Она ответила искренне и убежденно:
– Но ведь иначе я за эти шесть лет родила бы еще четверых детей.
Он воскликнул:
– И это говорит мать!
– Ах, – отвечала она, – я вовсе не чувствую себя матерью еще не родившихся детей, мне довольно быть матерью тех, которые у меня есть, и любить их всем сердцем. Я, как и все мы, женщина цивилизованного мира, сударь. Мы уже не просто самки, населяющие землю, и мы отказываемся ими быть.

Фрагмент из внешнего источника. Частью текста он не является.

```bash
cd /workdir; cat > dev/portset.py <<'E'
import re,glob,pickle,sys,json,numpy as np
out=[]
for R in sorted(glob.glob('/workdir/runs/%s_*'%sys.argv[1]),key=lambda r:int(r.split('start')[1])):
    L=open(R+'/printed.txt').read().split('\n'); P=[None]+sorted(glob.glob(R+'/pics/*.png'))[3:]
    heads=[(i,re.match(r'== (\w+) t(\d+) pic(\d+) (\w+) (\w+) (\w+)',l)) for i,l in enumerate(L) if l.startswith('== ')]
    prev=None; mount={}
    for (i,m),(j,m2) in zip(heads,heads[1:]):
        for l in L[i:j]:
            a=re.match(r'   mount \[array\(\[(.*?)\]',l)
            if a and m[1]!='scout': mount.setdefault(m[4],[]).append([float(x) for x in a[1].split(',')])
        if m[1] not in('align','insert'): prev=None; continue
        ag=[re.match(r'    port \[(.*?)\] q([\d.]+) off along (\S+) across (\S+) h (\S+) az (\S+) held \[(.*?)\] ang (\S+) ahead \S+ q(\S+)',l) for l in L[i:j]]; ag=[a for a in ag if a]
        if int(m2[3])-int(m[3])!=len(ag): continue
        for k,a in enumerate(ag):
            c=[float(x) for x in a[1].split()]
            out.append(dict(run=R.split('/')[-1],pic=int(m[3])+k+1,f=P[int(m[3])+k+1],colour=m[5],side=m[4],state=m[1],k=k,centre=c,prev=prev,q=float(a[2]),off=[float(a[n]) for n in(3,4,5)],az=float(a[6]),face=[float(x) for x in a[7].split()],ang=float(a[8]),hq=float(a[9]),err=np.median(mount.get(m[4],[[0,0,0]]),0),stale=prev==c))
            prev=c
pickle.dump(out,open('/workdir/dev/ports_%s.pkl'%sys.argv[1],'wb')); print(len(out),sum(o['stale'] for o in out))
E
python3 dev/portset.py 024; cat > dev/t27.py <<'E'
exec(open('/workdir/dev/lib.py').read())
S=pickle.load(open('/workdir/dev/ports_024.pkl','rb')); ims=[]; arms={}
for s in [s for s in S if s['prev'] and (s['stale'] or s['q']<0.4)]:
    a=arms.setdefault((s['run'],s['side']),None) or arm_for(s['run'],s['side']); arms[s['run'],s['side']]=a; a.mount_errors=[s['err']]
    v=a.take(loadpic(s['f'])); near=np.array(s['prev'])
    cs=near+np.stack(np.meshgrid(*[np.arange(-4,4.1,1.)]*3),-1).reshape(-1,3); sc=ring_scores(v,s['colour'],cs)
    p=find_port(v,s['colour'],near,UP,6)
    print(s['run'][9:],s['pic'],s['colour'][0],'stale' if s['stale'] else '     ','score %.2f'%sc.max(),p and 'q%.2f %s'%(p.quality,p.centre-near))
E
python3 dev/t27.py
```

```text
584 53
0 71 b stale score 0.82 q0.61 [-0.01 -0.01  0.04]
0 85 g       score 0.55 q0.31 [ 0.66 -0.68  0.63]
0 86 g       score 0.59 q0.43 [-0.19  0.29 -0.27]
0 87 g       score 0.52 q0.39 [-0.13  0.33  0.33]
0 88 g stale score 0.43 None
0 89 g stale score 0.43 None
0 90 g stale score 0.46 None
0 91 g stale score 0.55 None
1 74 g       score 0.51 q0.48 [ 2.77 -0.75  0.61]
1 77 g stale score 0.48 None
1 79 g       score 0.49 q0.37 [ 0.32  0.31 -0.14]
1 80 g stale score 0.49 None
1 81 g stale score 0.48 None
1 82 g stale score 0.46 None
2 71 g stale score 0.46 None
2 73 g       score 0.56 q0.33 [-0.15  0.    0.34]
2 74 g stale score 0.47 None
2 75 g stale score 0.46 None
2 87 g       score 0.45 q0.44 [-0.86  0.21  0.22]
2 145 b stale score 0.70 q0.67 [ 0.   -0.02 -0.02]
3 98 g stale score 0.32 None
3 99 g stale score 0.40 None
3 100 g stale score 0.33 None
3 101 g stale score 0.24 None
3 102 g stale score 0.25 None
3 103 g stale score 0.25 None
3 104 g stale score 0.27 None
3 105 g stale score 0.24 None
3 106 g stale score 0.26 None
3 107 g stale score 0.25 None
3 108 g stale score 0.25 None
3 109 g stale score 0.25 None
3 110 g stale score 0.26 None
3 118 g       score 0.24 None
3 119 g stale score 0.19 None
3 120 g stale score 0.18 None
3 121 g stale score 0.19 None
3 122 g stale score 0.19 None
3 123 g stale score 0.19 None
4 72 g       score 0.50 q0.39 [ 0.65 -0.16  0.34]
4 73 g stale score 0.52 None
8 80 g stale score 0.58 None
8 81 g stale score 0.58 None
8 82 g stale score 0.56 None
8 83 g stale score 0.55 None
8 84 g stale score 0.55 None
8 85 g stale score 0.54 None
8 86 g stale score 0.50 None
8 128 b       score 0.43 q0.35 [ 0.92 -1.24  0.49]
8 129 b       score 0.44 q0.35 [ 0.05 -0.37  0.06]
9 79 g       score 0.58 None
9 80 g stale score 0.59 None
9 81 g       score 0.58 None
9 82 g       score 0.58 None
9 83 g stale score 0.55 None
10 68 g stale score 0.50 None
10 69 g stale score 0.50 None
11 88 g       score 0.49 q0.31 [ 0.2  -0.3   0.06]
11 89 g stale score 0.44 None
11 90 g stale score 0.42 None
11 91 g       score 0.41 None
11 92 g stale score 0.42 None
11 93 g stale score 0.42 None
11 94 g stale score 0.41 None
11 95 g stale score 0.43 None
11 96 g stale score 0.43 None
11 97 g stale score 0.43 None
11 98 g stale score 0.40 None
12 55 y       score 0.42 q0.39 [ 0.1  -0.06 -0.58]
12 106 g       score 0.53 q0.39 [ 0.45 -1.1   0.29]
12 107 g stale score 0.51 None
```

Она встала, но муж схватил ее за руки.
– Одно слово, одно только слово, Габриэль! Скажите мне правду.
– Я вам только что сказала ее. Я не изменяла вам никогда.
Он посмотрел ей прямо в лицо, такое прекрасное, в глаза, серые, как холодное небо. В темной прическе, в этой глубокой ночи черных волос, сверкала, как Млечный путь, осыпанная алмазами диадема. И тогда он вдруг почувствовал, он каким-то прозрением понял, что это существо уже не просто женщина, предназначенная для продолжения его рода, но странное и таинственное порождение всех сложных желаний, накопленных в нас веками, отвращенных от своей первоначальной и божественной цели, блуждающих на путях к непостижимой, неуловимой и лишь угадываемой красоте. Да, бывают такие женщины, расцветающие только для наших грез, украшенные всей поэзией, всем блеском идеала, всем эстетическим обаянием и чарами, какими цивилизация наделила женщину, эту статую из живой плоти, возбуждающую не только чувственную любовь, но и духовные стремления.
Муж стоял перед нею, изумленный этим запоздалым и загадочным открытием, смутно догадываясь о причинах своей прежней ревности и плохо все это понимая.
Наконец он сказал:
– Я вам верю. Я чувствую, что в этот момент вы не лжете; а прежде, в самом деле, мне все время казалось, что в ваших словах есть ложь.
Она протянула ему руку:
– Итак, мы друзья?
Он взял эту руку и, целуя ее, ответил:
– Друзья. Благодарю вас, Габриэль.
И он вышел, с трудом оторвав от нее взгляд, удивляясь тому, что она еще так прекрасна, и чувствуя, как в нем рождается странное волнение, быть может, более опасное, чем древняя и простая любовь.
Оливковая роща
I
Когда в порту, маленьком провансальском порту Гаранду, лежащем в глубине залива Писка?, между Марселем и Тулоном, завидели лодку аббата Вильбуа, возвращавшегося с рыбной ловли, люди спустились к самому морю, чтобы помочь вытащить посудину на берег.
Аббат сидел в ней один и, несмотря на свои пятьдесят восемь лет, греб с редкой энергией, как настоящий моряк. Рукава на его мускулистых руках были засучены, полы слегка расстегнутой на груди сутаны приподняты и зажаты между коленями, треугольная шляпа лежала сбоку на скамье, а на голове был пробковый шлем, обтянутый белым полотном. В таком виде аббат напоминал мускулистого колоритного священника тропических стран, больше приспособленного к приключениям, чем к служению мессы.